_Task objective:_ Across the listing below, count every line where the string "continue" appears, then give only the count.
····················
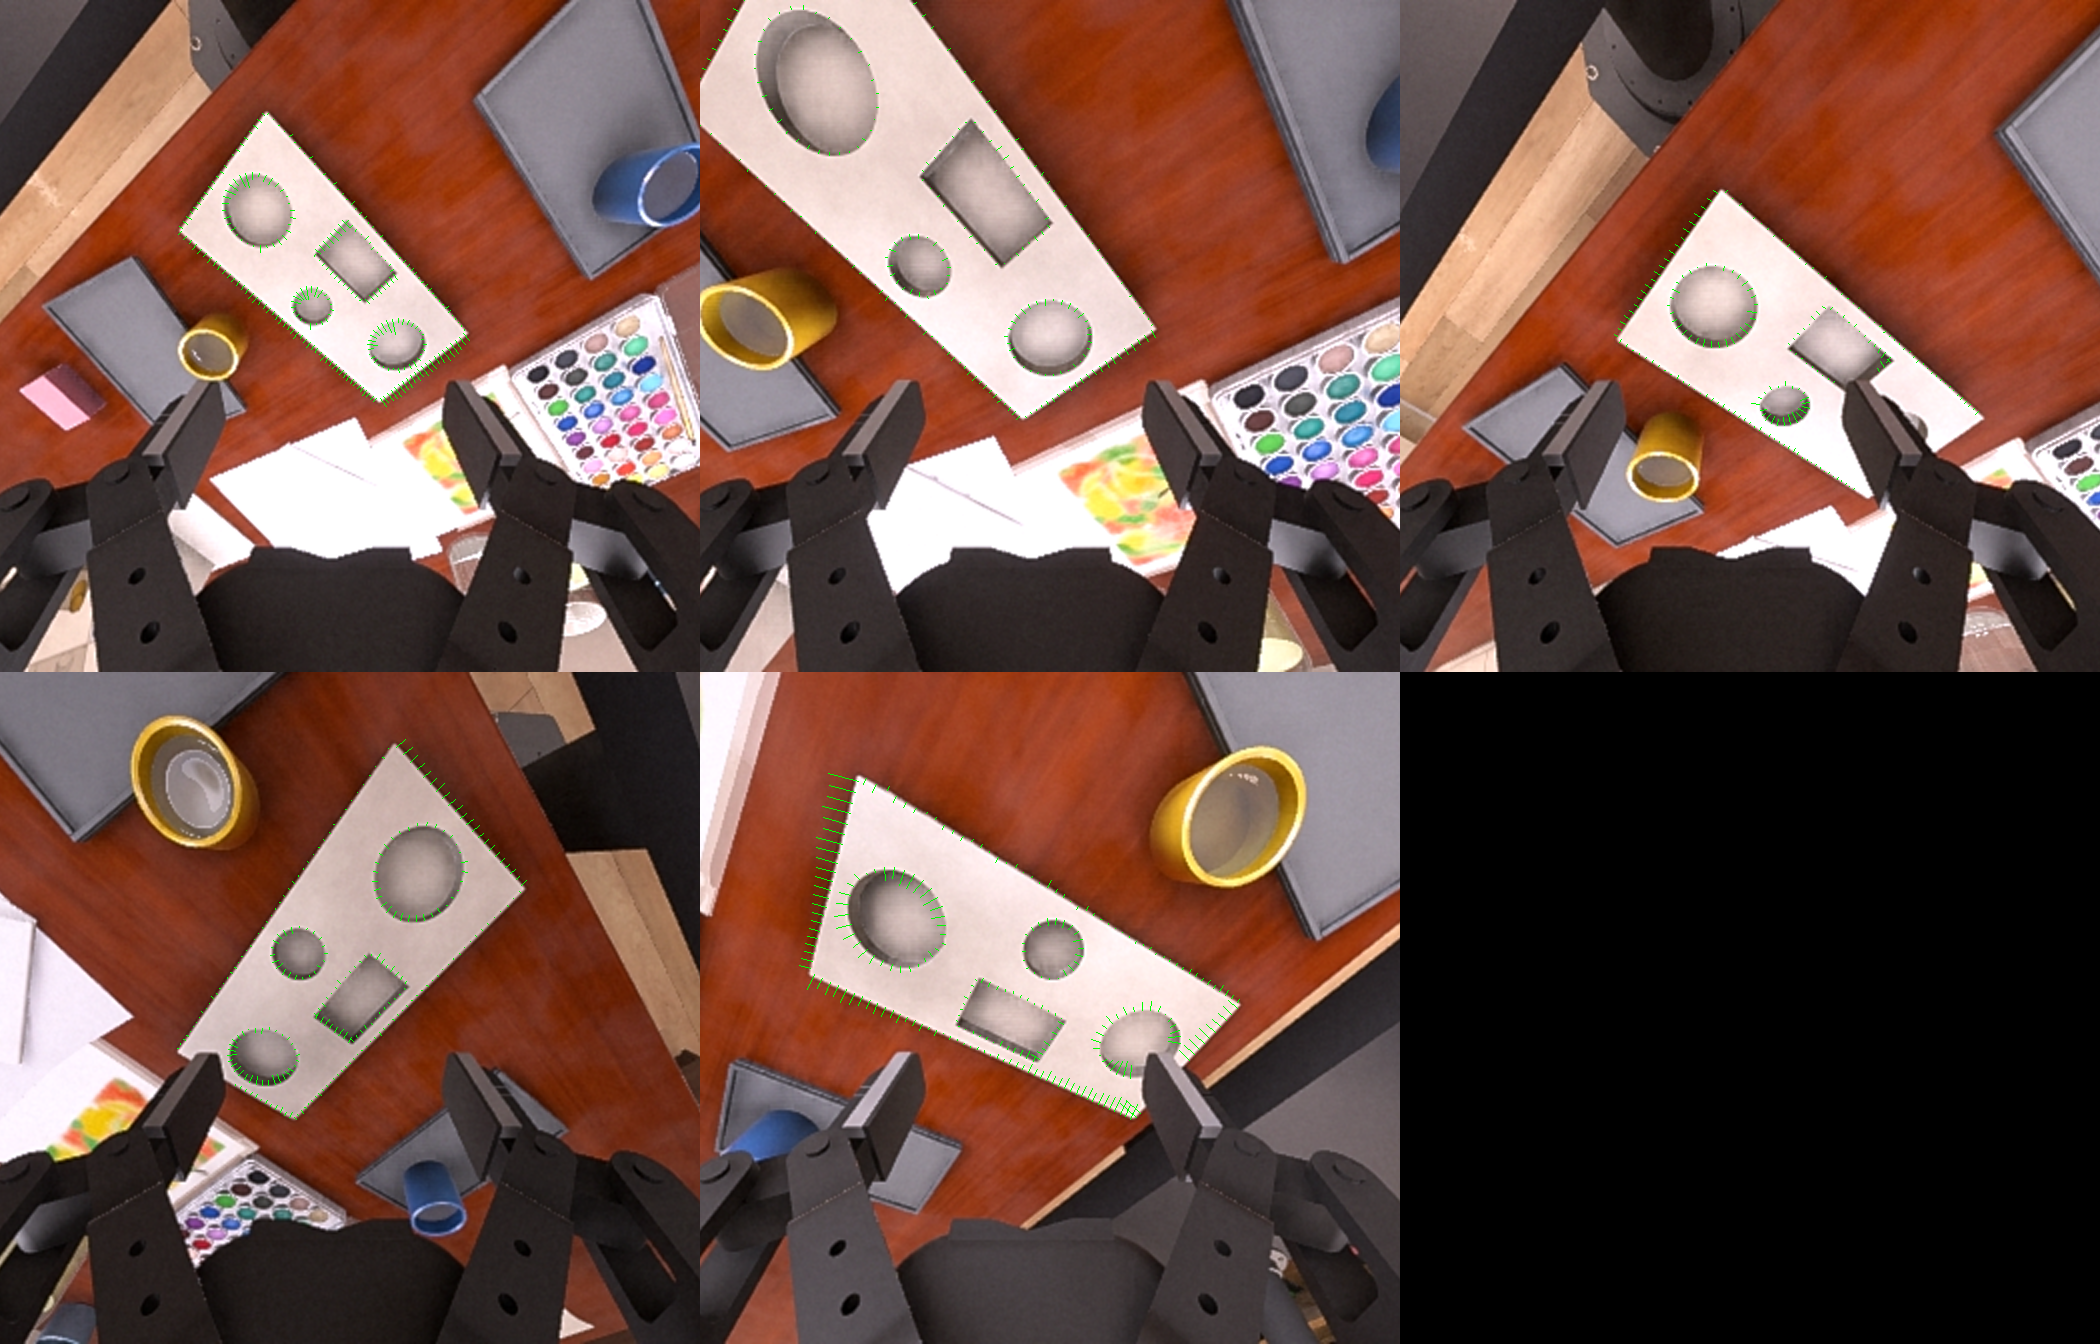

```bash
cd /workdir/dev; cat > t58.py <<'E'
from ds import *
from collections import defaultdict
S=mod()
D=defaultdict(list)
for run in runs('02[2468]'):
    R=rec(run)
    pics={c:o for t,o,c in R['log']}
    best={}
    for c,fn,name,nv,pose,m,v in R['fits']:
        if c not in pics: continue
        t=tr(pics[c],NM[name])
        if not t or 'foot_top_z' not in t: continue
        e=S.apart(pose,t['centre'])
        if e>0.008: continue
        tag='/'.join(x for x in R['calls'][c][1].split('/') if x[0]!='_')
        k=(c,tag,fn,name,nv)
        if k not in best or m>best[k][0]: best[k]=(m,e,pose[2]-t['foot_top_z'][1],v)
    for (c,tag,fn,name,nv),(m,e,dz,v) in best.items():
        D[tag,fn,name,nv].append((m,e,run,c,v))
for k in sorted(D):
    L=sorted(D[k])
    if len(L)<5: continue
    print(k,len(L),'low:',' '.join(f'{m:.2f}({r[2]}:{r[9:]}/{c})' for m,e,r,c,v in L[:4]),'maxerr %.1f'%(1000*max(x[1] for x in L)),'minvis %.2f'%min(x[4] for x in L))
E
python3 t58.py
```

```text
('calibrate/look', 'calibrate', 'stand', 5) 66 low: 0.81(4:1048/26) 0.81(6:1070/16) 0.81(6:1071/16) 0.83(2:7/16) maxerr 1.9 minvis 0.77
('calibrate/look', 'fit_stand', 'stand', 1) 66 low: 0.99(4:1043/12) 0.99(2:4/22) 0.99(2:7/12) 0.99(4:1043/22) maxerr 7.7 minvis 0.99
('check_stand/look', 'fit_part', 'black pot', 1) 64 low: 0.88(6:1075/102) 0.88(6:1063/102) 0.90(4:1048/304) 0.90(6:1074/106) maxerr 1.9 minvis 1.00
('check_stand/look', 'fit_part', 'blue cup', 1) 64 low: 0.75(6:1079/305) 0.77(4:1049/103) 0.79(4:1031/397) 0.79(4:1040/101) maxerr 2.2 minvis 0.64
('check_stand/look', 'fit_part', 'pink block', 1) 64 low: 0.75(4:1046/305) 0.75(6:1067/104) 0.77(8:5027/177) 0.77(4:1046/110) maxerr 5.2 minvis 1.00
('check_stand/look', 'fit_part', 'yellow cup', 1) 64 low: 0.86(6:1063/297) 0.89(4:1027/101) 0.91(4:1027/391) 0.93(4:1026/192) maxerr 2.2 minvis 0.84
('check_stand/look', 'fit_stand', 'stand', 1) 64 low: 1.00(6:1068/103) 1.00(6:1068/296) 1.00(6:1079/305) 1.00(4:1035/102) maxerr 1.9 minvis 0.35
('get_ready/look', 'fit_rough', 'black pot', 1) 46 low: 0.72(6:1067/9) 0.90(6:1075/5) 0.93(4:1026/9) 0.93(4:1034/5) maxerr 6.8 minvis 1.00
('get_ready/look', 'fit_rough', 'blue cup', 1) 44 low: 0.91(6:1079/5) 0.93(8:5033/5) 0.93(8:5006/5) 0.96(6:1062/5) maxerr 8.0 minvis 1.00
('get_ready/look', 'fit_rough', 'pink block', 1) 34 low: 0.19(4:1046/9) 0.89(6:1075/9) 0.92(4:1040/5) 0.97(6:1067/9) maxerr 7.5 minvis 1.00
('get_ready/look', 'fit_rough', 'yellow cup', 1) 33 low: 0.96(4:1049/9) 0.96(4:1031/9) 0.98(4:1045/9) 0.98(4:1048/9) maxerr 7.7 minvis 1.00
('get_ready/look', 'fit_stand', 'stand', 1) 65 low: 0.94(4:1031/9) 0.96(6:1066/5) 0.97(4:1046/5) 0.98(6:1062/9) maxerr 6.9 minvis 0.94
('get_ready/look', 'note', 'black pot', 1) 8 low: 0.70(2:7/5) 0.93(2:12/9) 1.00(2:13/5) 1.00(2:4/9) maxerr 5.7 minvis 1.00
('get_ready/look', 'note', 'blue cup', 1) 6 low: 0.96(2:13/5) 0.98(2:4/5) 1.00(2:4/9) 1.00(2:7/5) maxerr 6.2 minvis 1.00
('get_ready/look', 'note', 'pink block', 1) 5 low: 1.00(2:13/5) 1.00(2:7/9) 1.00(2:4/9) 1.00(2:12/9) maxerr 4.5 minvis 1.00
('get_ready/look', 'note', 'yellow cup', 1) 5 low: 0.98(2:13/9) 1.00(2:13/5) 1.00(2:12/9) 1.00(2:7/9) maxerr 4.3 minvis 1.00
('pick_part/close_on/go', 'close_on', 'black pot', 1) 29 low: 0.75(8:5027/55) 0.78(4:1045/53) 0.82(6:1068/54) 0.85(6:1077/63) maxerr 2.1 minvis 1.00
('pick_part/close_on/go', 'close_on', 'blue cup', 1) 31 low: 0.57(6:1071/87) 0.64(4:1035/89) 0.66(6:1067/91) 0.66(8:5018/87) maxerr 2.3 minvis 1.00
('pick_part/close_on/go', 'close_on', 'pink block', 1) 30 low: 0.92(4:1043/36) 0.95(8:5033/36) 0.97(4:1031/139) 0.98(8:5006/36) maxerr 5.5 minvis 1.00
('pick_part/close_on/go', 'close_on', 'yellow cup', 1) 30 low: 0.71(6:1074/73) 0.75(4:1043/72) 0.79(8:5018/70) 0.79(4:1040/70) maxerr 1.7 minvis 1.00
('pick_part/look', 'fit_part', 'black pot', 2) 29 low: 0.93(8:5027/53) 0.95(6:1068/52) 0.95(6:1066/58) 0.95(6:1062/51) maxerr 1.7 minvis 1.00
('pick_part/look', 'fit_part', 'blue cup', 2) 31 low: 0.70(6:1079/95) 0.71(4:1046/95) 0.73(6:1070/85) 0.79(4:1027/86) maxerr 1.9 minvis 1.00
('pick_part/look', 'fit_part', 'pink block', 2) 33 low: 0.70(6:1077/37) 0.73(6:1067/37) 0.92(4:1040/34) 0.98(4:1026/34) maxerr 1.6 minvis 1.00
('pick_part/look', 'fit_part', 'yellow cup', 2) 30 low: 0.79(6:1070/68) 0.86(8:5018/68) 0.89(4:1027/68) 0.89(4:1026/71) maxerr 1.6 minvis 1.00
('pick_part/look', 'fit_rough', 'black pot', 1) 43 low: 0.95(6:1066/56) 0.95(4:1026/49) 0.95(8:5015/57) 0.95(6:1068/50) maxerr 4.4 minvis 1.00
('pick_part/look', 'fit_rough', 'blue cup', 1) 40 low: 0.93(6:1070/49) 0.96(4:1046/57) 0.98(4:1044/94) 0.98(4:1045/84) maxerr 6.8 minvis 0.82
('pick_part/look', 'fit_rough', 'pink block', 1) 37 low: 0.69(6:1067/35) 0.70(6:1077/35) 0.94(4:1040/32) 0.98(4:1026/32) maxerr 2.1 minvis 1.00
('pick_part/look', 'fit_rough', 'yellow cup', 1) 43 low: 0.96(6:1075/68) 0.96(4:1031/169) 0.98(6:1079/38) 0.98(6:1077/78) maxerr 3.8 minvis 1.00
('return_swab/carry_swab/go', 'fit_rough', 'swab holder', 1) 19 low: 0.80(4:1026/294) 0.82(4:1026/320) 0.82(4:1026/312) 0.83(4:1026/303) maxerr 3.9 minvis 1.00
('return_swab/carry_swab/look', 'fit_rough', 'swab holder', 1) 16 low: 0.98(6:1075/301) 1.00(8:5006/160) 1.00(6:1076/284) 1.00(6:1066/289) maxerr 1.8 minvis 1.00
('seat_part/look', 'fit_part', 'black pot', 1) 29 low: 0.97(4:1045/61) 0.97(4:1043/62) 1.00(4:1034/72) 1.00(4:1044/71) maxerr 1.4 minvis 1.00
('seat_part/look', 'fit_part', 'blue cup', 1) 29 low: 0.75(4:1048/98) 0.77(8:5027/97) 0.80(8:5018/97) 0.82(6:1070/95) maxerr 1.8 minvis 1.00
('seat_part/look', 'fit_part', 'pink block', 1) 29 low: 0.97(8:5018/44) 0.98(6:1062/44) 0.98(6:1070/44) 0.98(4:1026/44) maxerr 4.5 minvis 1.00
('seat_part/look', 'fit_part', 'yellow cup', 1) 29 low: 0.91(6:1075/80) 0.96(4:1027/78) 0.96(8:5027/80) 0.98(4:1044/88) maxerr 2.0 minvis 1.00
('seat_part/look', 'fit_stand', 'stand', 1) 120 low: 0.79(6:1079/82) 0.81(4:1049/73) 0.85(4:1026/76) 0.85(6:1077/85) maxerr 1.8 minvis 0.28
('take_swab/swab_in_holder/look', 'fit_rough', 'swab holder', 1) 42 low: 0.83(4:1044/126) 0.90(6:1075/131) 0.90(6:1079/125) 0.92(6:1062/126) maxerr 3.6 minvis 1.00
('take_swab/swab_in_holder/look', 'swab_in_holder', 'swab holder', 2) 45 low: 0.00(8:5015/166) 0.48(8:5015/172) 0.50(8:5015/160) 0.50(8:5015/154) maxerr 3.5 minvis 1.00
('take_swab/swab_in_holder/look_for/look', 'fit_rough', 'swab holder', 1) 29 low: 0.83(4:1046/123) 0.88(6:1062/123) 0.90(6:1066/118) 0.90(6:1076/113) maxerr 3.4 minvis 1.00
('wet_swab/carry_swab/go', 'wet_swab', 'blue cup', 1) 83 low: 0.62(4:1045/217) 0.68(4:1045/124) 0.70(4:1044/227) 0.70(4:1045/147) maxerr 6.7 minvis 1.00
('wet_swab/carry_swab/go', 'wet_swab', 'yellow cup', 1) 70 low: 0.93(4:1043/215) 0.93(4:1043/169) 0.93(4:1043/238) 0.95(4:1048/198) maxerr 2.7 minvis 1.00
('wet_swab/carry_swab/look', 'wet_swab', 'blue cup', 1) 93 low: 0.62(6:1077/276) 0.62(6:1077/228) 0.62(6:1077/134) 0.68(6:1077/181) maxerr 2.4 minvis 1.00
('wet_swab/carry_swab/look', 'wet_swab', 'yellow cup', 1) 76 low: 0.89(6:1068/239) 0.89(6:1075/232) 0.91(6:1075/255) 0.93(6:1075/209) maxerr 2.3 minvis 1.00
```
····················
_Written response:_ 4